By now,I had become a mafia head, race car driver, the captain of a pirate ship and even a sonority girl with the skinniest "avatar" (another new word and creature) who only vaguely resembles me, but is one of my alter egos who purchased a boyfriend and pair of shoes for each day of the week. In all colors and shapes too. I finally had discovered the "real" mes. Multiple personalities or diversified business woman. Whatever the case, I found myself trapped in fish tank games and hooked.
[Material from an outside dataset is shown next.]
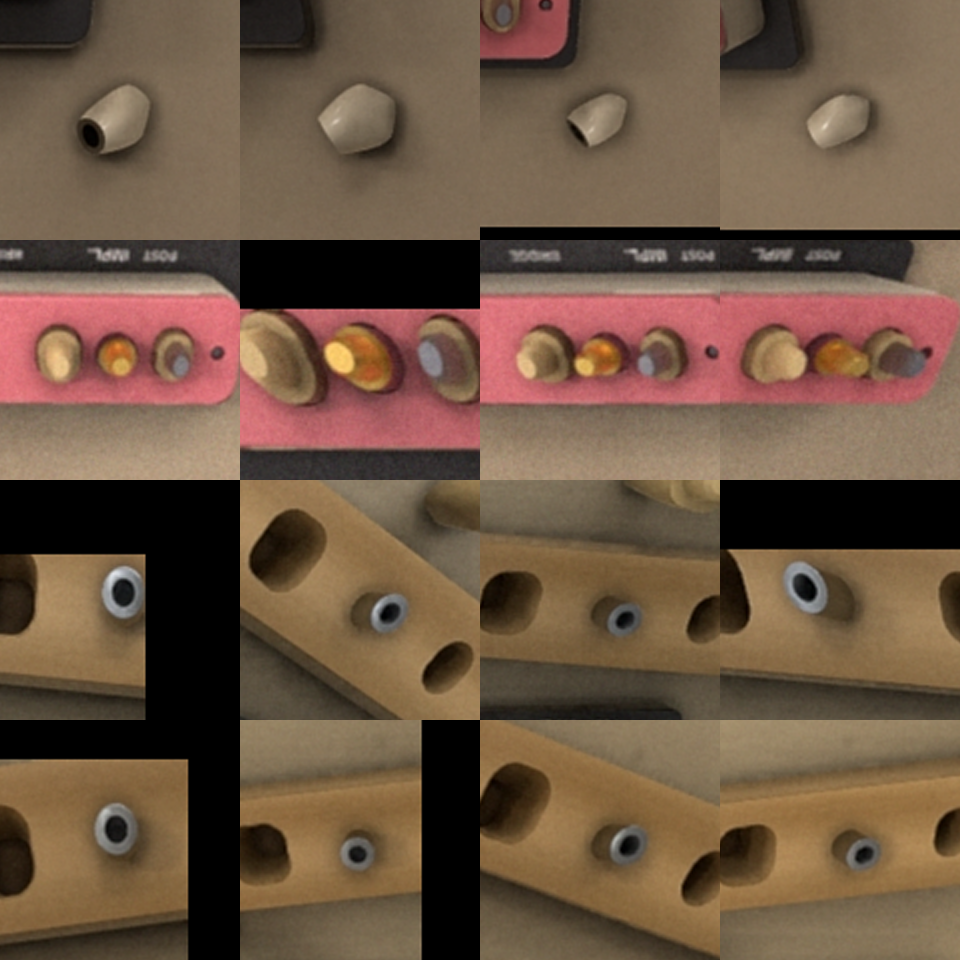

I had told myself over 100 cyberspace hours ago that I was not going to get addicted to such silly games. After all, I am too old to become a "gamer" (another cyber-word). I had gotten attached to The Sims that turned into two more generations of Sims. I talked about my farm so much that my sister, who is retired and loves gardening, became interested in facespackbook and the farm games. My sister claims to know nothing about computers, but started beating the stew out of me in points within a short time online. Not only with the farm games, the fish ones then she turned me into a gambler (without money) with new games. We are hooked! It seemed like she was online 24 hours a day. I know that, because it seemed that I was on it too. Friends and co-workers only talk about their lives with dirt less plantings and harvesting crops. I could dig in the ground without getting dirty. Plant and harvest veggies without my back hurting or allergic reaction to the outside. I have made millions in farming, owner of several restaurants and islands, not to forget from street racing and robbing avatar gangsters and other pirate ships. My elbows started getting callouses and black pressure spots on them from leaning over my keyboard in the middle of the night. I did not care! Then I started seeking new ways of getting more "friends" who shared in the same type of compulsions as myself. My cyber-sister turned me on to how to do it. Sister had over one hundred "friends" on her pages from Russia, Switzerland and Japan (Russia?). Then my grandchildren started out-scoring me on my own games and sending emails taunting me and bragging about how much better they we at playing my games.


I still was hesitant about the entire-world knowing all-my-business. After all, I am a product of the sixties and we don't trust anyone. The age of big-brother originated as part of the baby-boomer era only to ripen with conspiracy theories who have not yet come to the terms of the age. Small cigarettes and loud music made 2001 future space movies reality showing us that even in space, our species had found favor and specifically our country. When I was in 4Th grade, we had to pick a name of a child from one of those "certain" countries to write letters to as part of a class project. This project excited me to no end. I wrote hundreds of little one or two sentences and putting them in envelopes waiting leave my country. I now suspect that my small attempt to contribute to world peace found themselves out of the postal waters of the USA despite more than stamps need for the airplane to delivery. I had felt dejected for so many years wondering why my friend never wrote me back.

So, what do I do with this? How much is too much?